Так в начале 1933 года было принято судьбоносное решение.

Кембридж, 1933 г.

В начале апреля 1933 года мы покинули Рим и отправились в Англию. Как всегда, заехали в Берлин. Гитлер уже канцлер Германии. «Арийцы высшая раса» – уже официальный лозунг. Дахау уже открыт. Руди снова пытается уговорить родителей уехать из Германии, и снова безуспешно.

В Англии я еще никогда не была. Отличия от континентальной Европы, к которой я уже начала привыкать, поразили меня сразу же. Холодные спальни в пансионах, игрушечные железнодорожные вагоны, двери которых открываются только снаружи, дороги шириной в один автомобиль, движущийся слева, а не справа, бесконечные зеленые изгороди, фунты вместо килограммов и мили вместо километров. Традиция превыше всего.

О еде и говорить нечего. Плачевная еда без вкуса и запаха. Думаю, это связано с пуританской идеей, что еда – это нечто материальное, недостойное того, чтобы ею интересоваться. Хотя, если готовить самому из продуктов, которые есть в магазинах, можно добиться любого результата. В Англии Руди полюбил стряпню, это стало его хобби на долгие годы. От меня он научился русской кухне. Вот уж я радовалась!

Одним из немногих теоретиков в Кембридже, который, собственно, и пригласил Руди, был Ральф Фаулер, занимавшийся в основном астрофизикой. В любой задаче его интересовала прежде всего математическая сторона. Как-то Руди заметил:

– Вряд ли я смогу сотрудничать с Фаулером, у меня совсем другие интересы. Впрочем, кое-что полезное я от него узнал. «Даже если вы считаете своего оппонента полным идиотом, а его работу грубо ошибочной, в вашей ответной статье вы не можете написать “полный идиот”. Вы должны дать это понять читателю иносказательно. Этот элемент нашей работы я бы назвал искусством».

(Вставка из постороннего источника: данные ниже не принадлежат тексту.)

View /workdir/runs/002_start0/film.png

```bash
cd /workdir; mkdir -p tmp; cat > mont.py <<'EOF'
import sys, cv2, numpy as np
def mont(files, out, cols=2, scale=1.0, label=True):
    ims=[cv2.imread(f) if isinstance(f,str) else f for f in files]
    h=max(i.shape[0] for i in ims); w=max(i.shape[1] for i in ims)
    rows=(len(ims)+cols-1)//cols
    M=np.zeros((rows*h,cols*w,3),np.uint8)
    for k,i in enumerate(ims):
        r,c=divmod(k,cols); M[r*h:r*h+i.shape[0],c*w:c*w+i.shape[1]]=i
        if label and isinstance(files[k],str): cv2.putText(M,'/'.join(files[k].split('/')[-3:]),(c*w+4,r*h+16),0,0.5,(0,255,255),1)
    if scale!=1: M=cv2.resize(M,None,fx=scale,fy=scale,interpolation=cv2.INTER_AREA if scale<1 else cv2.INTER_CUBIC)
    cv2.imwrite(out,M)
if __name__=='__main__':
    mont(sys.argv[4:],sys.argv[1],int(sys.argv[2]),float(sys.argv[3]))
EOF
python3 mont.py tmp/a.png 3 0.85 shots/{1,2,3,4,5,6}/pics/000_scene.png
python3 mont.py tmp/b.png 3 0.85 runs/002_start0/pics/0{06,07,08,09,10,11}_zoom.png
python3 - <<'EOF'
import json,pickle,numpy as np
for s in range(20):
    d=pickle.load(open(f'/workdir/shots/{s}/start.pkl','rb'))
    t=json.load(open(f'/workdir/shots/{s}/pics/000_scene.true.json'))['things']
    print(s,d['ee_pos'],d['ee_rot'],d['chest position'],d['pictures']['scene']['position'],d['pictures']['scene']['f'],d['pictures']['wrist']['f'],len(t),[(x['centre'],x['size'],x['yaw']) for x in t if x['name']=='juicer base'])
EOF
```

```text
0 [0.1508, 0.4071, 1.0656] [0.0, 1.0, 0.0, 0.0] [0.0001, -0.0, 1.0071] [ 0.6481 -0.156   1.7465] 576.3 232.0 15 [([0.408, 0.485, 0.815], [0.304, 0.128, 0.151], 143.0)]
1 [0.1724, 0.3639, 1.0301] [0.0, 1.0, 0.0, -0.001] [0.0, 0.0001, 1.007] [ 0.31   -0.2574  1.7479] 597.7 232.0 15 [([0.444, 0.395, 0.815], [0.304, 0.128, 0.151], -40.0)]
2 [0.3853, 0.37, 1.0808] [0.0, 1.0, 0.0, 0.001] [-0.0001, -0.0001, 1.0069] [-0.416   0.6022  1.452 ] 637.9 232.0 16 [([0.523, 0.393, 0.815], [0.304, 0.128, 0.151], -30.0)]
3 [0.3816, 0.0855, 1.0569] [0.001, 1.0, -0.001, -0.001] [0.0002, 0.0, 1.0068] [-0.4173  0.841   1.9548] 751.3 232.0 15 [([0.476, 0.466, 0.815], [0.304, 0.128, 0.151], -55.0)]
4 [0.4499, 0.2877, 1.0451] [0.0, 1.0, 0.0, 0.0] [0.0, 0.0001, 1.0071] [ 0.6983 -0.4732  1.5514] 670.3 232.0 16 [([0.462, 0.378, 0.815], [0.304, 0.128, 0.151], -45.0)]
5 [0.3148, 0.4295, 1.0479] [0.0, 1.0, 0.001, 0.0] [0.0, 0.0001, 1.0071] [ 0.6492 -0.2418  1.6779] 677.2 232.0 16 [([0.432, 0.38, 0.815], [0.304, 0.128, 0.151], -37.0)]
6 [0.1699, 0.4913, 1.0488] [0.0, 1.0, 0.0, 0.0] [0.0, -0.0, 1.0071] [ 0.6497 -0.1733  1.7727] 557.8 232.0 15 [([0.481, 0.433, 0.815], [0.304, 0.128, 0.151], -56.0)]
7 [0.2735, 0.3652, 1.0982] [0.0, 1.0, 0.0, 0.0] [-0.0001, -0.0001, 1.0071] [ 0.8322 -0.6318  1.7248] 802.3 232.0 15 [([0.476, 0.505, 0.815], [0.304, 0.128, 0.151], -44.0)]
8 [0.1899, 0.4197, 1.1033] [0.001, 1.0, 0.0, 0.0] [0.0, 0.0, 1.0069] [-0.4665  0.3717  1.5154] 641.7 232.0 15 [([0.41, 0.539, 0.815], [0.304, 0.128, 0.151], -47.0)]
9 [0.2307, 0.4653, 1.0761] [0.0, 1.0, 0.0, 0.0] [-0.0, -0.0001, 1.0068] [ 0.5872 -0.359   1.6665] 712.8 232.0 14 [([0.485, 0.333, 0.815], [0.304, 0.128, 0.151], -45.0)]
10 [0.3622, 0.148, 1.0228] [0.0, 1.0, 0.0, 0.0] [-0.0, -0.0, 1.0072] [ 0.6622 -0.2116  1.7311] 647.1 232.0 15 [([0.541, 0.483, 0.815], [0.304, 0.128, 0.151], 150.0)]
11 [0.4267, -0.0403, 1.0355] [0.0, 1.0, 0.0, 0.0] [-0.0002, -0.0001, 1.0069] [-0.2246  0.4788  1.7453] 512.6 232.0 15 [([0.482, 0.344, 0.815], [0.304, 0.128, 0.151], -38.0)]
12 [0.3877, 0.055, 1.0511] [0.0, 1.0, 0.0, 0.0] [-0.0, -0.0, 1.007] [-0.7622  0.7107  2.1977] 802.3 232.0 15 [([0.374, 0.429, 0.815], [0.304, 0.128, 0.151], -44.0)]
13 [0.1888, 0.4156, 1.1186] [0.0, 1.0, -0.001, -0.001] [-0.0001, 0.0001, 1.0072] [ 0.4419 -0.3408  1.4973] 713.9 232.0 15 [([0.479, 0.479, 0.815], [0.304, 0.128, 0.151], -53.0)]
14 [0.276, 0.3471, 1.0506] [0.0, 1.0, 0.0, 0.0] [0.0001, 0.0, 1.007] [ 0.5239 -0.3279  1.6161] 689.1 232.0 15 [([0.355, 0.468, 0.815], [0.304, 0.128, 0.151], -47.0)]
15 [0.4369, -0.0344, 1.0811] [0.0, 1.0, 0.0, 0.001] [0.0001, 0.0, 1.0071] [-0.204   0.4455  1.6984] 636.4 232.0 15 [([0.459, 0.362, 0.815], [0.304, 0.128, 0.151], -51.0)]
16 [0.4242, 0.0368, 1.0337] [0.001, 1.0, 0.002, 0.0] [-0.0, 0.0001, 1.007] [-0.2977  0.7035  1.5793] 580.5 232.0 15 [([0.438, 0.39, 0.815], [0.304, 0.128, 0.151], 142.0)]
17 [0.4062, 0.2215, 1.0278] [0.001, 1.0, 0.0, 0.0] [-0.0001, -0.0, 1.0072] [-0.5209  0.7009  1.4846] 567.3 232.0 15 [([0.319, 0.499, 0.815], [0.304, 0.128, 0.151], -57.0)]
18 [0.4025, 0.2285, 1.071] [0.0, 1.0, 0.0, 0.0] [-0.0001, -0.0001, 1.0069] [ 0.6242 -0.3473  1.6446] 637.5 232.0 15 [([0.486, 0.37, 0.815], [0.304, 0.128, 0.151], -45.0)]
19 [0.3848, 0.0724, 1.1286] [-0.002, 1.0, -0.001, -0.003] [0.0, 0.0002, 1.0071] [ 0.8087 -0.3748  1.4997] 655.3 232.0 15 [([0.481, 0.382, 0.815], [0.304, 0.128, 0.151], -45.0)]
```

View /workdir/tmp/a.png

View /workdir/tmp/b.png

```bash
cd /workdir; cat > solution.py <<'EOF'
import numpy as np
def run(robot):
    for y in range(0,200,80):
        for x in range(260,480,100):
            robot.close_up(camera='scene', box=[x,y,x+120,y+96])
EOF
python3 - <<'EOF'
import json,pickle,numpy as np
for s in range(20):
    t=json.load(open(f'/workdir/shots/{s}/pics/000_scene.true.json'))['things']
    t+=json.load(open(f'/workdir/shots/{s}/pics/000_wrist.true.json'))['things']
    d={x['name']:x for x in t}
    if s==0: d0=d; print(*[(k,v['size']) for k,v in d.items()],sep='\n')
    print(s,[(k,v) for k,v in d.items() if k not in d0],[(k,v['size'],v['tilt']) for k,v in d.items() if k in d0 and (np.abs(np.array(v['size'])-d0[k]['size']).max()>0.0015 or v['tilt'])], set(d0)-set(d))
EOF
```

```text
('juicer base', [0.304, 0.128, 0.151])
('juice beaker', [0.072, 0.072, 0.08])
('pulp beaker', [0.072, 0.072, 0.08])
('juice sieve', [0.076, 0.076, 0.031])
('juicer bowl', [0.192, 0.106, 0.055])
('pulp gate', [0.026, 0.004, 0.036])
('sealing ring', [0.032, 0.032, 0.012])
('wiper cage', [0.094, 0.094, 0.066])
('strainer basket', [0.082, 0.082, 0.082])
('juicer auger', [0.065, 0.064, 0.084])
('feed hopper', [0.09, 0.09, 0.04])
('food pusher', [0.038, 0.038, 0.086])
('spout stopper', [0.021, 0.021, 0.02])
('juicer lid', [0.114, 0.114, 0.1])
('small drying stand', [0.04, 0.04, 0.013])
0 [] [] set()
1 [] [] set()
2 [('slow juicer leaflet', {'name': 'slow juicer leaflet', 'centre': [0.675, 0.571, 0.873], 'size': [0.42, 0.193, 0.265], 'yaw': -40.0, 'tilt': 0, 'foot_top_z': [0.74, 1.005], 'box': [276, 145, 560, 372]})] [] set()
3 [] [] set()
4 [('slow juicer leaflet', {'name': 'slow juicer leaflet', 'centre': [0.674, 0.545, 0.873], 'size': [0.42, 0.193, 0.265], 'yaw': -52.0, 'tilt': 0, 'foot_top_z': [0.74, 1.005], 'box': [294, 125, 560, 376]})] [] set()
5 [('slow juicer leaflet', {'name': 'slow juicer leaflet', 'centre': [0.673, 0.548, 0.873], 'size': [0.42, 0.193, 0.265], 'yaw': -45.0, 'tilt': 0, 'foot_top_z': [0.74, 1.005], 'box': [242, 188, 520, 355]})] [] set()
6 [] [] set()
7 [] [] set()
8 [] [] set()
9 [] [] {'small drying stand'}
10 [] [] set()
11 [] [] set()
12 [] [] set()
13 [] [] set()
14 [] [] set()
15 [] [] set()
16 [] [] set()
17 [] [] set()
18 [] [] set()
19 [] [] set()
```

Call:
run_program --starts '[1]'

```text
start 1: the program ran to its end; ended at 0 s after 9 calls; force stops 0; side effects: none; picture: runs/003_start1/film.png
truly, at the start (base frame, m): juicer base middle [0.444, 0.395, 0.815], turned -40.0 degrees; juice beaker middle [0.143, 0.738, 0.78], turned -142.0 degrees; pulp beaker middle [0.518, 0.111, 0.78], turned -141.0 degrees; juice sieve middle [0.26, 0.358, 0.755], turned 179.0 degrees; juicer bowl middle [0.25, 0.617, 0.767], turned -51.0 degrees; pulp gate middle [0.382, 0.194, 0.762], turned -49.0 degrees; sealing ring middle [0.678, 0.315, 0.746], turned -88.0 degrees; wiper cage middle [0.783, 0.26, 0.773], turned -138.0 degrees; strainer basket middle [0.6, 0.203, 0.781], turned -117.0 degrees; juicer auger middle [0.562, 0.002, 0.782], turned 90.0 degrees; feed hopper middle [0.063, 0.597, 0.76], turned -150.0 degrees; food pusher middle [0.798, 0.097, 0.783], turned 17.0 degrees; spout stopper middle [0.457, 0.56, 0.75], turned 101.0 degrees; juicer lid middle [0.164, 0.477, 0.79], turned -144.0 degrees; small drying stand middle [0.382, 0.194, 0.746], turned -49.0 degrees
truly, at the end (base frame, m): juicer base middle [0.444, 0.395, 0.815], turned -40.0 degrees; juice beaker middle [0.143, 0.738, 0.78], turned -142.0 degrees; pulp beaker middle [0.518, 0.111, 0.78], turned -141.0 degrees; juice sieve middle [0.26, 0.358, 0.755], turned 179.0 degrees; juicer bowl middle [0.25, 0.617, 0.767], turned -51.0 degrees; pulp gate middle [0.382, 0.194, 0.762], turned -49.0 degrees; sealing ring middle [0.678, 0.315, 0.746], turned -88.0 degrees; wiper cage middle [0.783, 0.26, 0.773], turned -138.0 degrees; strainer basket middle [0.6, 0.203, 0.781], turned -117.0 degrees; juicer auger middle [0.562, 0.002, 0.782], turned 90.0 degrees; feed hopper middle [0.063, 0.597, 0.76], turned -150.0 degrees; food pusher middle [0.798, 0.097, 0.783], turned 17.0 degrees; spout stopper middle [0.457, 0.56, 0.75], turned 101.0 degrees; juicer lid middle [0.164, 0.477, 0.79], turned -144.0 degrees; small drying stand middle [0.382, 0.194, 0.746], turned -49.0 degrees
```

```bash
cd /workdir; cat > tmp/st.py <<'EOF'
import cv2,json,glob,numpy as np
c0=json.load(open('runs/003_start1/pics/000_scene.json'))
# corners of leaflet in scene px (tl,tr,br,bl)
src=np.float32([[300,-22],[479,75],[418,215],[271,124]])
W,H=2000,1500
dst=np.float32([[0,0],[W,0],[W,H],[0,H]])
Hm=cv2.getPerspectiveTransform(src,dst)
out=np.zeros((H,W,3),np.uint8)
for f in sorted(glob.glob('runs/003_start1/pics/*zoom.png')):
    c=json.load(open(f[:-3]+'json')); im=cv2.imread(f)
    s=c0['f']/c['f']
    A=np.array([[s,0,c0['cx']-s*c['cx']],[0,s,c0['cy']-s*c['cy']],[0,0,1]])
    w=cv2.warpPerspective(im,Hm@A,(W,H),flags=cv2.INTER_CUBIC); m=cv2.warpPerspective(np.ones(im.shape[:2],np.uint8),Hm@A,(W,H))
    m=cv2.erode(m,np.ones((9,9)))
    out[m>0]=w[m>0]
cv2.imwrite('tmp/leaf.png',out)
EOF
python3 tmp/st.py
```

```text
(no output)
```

Разумеется, мы познакомились с Резерфордом. Иногда он устраивал приемы у себя дома. На них приглашались все его сотрудники с женами. Он любил рассказывать истории из своей жизни. Однажды он вспомнил, как король Георг V и королева Мария посетили Кембридж по случаю открытия новой библиотеки. Король задал библиотекарю какой-то глупый вопрос, но, прежде чем тот успел ответить, королева кольнула его (короля) в бок кончиком зонтика и довольно громко сказала: «Георг! Не глупи!»